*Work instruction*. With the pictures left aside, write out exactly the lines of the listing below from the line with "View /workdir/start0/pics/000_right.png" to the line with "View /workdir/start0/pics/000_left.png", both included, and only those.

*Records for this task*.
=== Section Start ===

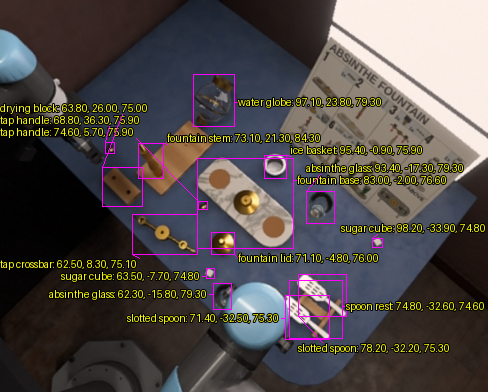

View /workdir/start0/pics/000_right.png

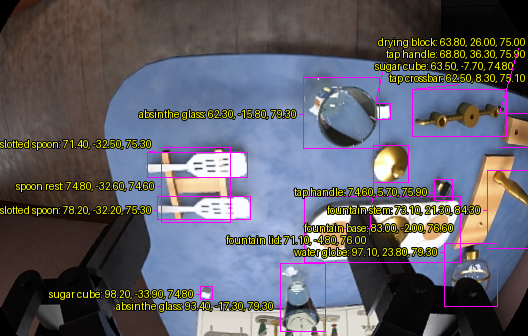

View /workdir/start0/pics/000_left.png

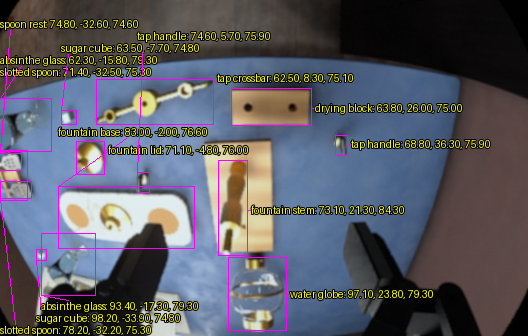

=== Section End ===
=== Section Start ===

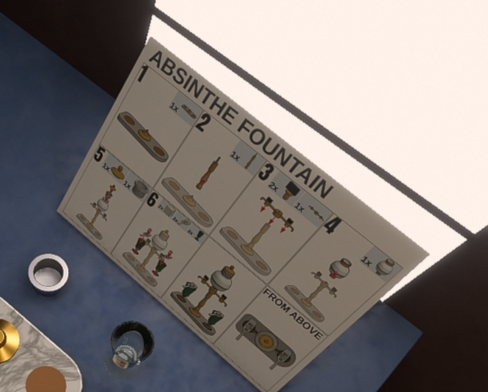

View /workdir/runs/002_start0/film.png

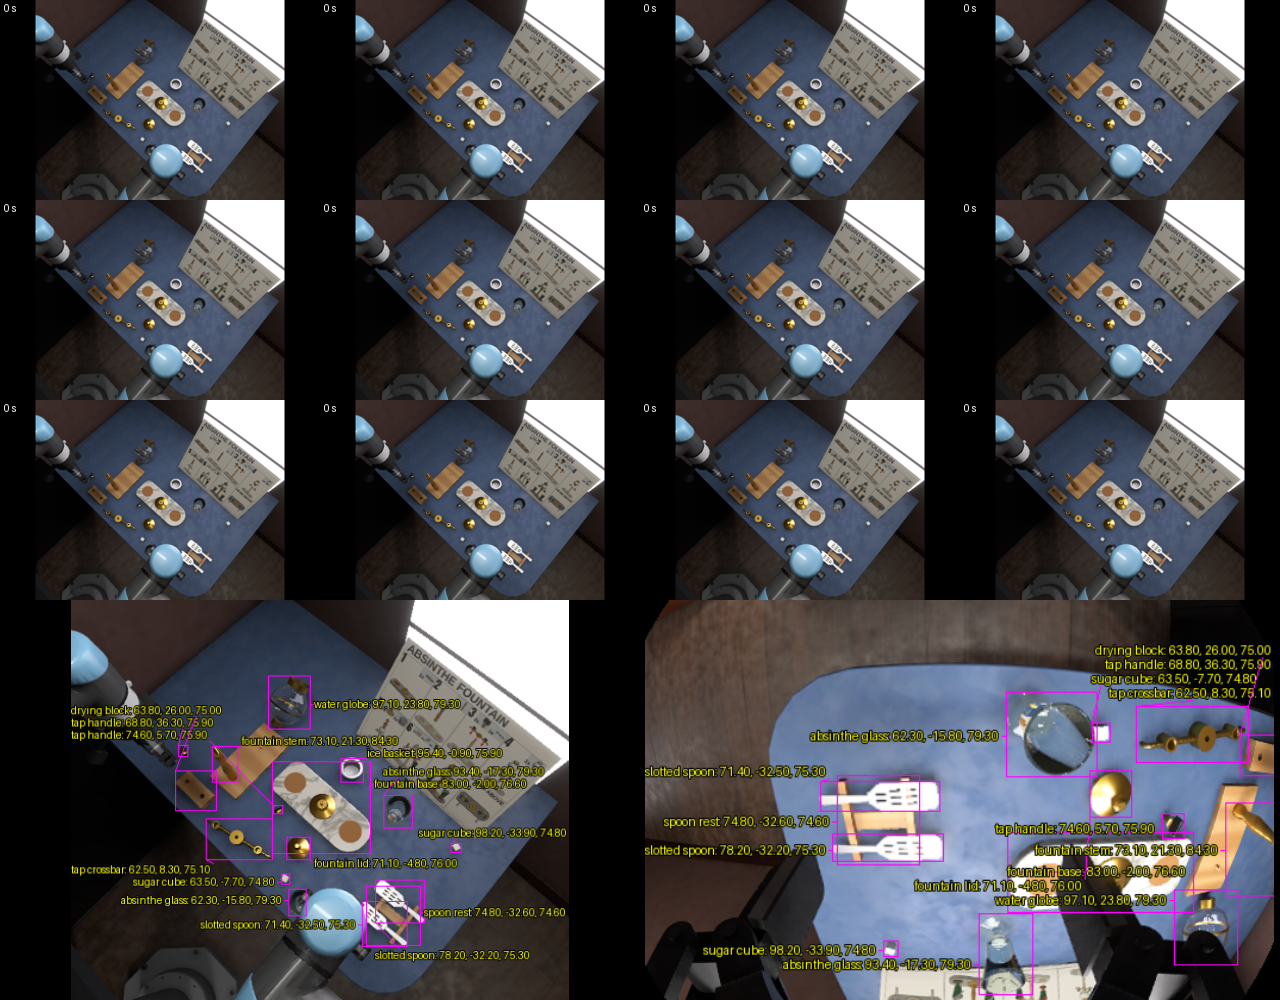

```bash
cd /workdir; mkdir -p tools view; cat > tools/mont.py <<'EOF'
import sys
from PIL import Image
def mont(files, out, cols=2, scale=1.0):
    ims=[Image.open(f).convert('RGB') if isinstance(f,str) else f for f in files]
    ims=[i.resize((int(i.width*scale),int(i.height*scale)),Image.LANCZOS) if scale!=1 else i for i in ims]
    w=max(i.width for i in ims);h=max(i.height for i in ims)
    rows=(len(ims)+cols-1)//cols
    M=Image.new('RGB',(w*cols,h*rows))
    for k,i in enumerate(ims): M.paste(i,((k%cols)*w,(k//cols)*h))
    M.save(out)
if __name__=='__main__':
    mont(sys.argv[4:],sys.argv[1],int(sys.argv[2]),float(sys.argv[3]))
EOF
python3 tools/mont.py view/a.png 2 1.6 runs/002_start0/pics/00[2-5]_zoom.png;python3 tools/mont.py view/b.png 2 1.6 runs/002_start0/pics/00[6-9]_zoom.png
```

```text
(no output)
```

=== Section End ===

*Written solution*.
View /workdir/start0/pics/000_right.png


View /workdir/start0/pics/000_left.png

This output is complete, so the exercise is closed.